How was the basketball discovered

By | November 30, 2015

Have you wondered how the Basketball game ‘was born’? In the article you can find all the interesting facts about the very first attempts to creating the game.

Photo of James NaismithIn December 1891, Canadian – James Naismith, a physical education teacher at Springfield College, Massachusetts, was trying to create activities for his students in a rainy day. He was looking for active play indoors, which to engage them and maintain their physical form during long winters in New England. The teacher described the basic rules and nailed a peach basket to a height of 10 feet. Unlike today’s basketball baskets, the first basket was not with pierced bottom, and the ball must be removed from it after each point.

At the very beginning, basketball has been played with a soccer ball. The first balls specially designed for basketball were brown. The usual orange ball was introduced in the late 50s by Tony Hinkle, who wanted to make the ball better visible to the players and the audience. Dribbling has become an essential part of the game in the 50s when the produced balls were with proper form. Peach baskets were used until 1906 when they were replaced by metal hoops with panel behind them, and a little later it has become possible to pass the ball through the basket.

The Naismith’s diaries were discovered by his granddaughter in 2006 and showed that he was worried about the game created by him, because he had borrowed some rules of the old children’s game. Naismith had given the name of the game – “Basket Ball”. The first official game was played in the gym of the Springfield College on 20th January 1892 with nine players.

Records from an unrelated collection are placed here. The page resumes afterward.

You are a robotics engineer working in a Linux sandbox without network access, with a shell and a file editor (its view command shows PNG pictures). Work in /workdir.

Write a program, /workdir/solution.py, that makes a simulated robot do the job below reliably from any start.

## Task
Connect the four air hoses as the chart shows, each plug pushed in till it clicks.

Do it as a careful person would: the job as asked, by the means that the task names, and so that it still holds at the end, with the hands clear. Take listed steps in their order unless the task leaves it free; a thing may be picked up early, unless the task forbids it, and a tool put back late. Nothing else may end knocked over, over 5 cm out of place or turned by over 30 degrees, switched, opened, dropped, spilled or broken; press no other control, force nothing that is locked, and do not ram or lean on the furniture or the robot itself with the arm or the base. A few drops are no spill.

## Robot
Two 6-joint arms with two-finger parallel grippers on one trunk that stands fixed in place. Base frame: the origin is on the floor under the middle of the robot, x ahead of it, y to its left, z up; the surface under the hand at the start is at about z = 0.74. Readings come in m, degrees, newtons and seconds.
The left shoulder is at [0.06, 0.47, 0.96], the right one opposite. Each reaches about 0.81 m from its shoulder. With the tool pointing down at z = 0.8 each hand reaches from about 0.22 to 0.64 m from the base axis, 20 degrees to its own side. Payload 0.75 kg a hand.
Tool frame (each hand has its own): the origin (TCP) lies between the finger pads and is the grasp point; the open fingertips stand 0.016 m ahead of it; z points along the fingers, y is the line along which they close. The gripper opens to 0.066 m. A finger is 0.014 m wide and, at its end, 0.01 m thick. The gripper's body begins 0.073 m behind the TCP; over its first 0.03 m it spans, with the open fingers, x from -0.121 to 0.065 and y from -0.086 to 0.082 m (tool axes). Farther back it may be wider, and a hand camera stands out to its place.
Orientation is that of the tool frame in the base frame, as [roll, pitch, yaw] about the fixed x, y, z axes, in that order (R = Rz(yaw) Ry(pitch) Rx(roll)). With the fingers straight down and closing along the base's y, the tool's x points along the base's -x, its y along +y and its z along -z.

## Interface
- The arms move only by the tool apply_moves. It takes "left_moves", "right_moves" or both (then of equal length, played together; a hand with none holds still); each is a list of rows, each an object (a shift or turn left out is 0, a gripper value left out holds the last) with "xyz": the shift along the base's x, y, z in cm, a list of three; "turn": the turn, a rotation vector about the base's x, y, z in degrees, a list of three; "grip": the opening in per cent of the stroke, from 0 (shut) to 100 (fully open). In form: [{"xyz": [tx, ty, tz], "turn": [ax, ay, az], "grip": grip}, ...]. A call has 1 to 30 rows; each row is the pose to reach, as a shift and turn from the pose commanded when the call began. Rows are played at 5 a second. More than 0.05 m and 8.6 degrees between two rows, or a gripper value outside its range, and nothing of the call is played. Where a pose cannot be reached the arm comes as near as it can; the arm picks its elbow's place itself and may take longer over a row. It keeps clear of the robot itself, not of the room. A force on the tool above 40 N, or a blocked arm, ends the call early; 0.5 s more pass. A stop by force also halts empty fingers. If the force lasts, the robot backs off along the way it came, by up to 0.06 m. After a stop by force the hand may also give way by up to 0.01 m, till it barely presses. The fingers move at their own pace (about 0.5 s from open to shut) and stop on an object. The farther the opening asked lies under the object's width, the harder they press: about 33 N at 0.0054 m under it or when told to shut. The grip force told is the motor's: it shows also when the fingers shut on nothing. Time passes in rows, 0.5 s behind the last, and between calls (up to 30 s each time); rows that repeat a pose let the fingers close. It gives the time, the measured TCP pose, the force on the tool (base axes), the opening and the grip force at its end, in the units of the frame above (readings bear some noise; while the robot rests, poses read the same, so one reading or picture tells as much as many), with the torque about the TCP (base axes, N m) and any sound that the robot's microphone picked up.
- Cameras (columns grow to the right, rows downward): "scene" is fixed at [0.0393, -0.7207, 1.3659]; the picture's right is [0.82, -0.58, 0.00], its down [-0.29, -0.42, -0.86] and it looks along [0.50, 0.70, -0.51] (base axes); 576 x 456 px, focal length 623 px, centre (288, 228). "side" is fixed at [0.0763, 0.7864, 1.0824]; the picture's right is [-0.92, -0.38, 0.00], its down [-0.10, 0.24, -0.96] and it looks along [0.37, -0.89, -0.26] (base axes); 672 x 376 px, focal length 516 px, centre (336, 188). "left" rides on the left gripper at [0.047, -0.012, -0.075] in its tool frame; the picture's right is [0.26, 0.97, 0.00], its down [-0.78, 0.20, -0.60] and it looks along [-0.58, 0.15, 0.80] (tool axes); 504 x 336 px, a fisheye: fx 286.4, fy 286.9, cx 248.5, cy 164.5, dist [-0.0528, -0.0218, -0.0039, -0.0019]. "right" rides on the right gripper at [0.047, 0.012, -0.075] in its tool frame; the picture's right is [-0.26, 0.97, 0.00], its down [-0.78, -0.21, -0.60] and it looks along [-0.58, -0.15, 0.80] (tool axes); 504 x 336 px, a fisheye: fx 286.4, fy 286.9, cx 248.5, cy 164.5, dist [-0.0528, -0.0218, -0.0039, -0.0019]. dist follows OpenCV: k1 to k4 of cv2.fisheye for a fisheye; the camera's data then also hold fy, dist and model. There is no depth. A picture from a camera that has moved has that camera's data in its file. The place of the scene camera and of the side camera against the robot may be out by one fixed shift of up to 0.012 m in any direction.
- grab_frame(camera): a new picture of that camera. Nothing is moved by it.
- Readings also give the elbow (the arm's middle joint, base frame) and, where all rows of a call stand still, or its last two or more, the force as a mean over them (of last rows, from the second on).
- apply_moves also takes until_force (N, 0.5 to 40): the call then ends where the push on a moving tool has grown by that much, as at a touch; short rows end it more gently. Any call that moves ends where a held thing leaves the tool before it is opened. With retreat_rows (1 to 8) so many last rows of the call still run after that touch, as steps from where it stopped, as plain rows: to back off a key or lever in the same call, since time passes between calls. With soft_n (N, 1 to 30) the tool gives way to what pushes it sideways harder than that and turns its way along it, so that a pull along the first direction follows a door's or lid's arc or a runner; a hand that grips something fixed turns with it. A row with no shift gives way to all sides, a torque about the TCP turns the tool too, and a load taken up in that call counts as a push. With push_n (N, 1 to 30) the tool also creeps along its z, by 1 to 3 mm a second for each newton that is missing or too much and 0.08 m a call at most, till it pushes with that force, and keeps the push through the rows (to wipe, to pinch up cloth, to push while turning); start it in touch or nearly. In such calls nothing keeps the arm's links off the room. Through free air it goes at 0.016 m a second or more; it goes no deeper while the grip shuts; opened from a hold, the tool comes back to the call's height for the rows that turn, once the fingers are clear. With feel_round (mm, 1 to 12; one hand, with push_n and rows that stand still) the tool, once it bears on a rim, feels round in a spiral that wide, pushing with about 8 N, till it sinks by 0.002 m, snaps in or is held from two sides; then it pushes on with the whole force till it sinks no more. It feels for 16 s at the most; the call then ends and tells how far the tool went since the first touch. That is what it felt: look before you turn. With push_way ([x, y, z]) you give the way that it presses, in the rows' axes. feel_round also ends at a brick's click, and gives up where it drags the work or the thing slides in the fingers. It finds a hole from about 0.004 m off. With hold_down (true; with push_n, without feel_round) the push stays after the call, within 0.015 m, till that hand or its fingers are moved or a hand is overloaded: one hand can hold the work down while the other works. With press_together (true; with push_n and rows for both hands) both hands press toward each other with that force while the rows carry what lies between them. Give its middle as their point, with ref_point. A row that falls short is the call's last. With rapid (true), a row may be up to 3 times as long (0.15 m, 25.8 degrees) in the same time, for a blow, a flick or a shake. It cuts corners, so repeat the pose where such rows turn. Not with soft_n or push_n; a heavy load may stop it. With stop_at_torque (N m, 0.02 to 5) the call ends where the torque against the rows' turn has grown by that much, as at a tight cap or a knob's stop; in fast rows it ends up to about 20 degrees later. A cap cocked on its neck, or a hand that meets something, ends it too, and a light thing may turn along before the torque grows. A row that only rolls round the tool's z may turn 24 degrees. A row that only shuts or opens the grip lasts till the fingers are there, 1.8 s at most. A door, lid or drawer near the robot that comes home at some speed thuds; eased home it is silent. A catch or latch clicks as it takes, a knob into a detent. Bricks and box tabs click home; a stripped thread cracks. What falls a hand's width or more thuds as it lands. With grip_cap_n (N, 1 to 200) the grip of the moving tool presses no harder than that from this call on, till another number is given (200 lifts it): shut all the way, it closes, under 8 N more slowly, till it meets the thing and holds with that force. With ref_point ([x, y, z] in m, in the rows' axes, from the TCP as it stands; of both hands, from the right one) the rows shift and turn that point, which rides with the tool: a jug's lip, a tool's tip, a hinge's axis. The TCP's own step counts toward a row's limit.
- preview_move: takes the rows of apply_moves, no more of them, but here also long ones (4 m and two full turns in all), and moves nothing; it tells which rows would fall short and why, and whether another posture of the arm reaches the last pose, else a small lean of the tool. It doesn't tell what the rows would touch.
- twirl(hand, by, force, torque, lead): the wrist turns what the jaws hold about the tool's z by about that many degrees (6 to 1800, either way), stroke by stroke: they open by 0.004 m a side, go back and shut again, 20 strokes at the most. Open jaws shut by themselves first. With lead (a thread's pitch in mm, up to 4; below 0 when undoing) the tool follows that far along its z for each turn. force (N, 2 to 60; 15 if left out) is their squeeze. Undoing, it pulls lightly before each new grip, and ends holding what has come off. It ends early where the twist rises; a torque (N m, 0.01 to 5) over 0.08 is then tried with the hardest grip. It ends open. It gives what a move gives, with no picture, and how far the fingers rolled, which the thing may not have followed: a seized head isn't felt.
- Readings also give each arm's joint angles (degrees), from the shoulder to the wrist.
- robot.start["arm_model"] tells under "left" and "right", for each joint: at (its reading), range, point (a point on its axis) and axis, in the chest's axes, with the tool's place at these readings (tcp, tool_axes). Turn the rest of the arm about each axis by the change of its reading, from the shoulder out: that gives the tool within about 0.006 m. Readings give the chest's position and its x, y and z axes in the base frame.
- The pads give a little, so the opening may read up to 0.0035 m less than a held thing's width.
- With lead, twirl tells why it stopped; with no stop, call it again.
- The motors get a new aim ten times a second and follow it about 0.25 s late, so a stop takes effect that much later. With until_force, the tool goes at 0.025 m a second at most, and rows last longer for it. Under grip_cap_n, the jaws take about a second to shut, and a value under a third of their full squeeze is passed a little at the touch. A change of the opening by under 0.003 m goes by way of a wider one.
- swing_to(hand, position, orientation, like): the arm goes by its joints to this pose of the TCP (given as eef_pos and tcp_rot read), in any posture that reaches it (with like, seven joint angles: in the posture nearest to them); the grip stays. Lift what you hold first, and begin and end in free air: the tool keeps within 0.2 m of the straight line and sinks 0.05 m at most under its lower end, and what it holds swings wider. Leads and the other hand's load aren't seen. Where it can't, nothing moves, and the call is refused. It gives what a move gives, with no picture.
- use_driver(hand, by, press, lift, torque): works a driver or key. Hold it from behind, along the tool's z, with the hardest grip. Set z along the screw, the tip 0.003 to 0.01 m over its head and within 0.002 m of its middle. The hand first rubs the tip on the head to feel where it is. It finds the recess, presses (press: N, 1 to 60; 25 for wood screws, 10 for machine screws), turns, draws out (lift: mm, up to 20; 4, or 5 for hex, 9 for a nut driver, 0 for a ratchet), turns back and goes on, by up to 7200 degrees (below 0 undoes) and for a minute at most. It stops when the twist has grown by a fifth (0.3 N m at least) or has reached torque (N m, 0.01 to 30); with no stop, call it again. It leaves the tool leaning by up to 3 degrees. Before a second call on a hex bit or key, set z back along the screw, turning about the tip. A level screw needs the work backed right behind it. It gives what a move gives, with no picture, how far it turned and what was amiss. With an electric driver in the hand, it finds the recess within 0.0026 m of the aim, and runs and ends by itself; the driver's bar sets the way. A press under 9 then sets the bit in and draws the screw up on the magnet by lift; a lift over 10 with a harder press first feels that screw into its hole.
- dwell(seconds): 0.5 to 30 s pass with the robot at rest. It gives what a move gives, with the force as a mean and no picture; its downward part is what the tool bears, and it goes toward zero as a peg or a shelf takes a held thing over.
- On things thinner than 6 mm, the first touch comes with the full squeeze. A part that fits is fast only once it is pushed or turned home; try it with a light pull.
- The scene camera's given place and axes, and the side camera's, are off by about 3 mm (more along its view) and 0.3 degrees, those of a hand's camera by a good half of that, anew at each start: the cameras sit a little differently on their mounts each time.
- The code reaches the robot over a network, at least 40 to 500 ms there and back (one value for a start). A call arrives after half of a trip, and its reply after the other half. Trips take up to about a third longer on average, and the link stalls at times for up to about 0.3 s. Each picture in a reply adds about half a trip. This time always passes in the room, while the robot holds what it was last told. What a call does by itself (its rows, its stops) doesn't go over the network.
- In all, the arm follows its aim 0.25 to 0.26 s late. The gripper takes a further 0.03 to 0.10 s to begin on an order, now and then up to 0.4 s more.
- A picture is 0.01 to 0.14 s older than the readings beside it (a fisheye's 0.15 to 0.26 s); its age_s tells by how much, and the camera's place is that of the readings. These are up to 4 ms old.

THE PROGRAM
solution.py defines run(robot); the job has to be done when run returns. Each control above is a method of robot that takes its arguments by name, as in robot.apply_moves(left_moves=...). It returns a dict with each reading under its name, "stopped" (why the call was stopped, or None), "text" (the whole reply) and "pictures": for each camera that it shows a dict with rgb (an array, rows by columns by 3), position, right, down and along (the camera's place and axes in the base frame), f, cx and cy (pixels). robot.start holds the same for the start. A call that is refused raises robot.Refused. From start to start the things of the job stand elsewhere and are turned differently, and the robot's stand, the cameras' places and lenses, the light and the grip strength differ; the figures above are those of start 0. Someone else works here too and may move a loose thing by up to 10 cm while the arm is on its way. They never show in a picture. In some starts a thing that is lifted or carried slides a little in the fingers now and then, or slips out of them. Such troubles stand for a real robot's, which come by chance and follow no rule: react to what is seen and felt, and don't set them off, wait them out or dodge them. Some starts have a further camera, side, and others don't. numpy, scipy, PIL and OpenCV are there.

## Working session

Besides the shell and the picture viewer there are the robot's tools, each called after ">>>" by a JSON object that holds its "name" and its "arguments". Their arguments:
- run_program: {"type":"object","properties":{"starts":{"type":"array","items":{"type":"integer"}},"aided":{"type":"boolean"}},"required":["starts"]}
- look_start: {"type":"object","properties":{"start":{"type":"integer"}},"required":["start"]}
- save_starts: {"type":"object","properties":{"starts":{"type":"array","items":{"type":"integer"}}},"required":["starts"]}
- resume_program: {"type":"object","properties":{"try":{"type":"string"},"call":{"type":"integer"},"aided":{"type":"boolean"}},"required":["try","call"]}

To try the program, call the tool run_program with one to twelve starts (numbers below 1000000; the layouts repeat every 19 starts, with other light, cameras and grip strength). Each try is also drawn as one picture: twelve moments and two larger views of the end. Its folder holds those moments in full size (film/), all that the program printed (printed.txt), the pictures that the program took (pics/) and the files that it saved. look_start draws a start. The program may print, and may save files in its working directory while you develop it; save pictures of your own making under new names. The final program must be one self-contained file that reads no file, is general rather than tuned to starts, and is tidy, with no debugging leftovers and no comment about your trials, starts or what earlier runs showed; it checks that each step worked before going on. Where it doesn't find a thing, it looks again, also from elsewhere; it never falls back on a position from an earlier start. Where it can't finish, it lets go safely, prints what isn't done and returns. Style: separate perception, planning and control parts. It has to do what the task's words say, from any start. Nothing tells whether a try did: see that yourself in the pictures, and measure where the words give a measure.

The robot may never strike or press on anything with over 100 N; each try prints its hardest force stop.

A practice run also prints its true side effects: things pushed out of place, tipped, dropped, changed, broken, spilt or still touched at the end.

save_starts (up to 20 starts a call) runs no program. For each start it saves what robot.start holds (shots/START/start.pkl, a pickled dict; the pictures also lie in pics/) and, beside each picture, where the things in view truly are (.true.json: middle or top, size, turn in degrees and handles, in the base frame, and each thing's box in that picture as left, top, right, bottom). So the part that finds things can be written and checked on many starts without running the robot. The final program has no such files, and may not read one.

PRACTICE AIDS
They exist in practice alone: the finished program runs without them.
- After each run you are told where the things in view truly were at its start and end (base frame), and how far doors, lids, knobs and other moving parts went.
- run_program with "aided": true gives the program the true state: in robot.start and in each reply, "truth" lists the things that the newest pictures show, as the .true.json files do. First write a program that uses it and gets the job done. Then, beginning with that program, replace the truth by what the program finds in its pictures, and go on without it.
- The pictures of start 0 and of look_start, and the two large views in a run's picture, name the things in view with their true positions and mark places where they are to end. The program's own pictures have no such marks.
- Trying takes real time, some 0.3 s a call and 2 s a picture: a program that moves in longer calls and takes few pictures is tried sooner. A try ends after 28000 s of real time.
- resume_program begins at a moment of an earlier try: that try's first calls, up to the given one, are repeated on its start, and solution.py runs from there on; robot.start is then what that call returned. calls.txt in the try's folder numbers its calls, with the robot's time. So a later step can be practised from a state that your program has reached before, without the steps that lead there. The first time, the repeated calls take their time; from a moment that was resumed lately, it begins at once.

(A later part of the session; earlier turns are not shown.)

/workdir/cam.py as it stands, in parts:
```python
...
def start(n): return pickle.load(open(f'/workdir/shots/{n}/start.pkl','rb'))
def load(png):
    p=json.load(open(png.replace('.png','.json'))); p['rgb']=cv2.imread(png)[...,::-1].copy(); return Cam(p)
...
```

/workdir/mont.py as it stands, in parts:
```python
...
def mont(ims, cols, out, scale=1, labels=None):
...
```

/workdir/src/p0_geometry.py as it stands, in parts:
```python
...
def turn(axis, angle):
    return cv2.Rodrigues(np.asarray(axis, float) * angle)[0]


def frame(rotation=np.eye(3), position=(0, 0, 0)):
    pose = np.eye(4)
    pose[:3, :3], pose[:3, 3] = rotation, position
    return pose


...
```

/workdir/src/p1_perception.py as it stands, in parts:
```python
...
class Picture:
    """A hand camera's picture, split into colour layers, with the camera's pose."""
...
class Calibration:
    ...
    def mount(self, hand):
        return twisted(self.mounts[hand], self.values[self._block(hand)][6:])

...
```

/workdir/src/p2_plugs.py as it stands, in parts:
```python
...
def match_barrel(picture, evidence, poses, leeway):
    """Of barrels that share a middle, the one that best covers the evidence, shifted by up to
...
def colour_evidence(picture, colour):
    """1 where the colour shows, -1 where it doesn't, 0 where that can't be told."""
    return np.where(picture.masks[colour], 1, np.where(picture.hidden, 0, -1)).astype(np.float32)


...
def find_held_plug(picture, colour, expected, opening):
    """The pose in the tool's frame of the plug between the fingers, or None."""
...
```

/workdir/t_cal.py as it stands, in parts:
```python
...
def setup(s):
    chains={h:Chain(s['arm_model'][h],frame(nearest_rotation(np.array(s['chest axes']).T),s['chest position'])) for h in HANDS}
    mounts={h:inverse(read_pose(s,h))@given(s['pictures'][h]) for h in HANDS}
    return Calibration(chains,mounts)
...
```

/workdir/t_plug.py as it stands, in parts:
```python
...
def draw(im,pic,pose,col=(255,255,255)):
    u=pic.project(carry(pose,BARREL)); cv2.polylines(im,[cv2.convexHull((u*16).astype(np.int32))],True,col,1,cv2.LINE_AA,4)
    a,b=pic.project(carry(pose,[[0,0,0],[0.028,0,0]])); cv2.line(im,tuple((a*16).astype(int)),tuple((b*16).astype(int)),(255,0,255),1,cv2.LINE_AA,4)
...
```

It ended with the final score 1:0 with a point, scored by 7,6 m., the field was two times less than today. Five-member teams had become standard in 1897-1898.

The first national championship in the United States was organized in 1937 by the National Association of College basketball. In the next year has been created a national invitational tournament in New York, and in 1939 it has been organized another national championship, called NCAA. Between 1948 and 1951, the University basketball is rocked by scandals, involving betting, in which dozens of players of the top teams were implicated in fixing and adjusting points. Then the national invitational tournament is terminated and only the NCAA championship continued to be held. That was an interesting true story, which now sounds like a fairy tale. Can you imagine a game with just 1 point in it?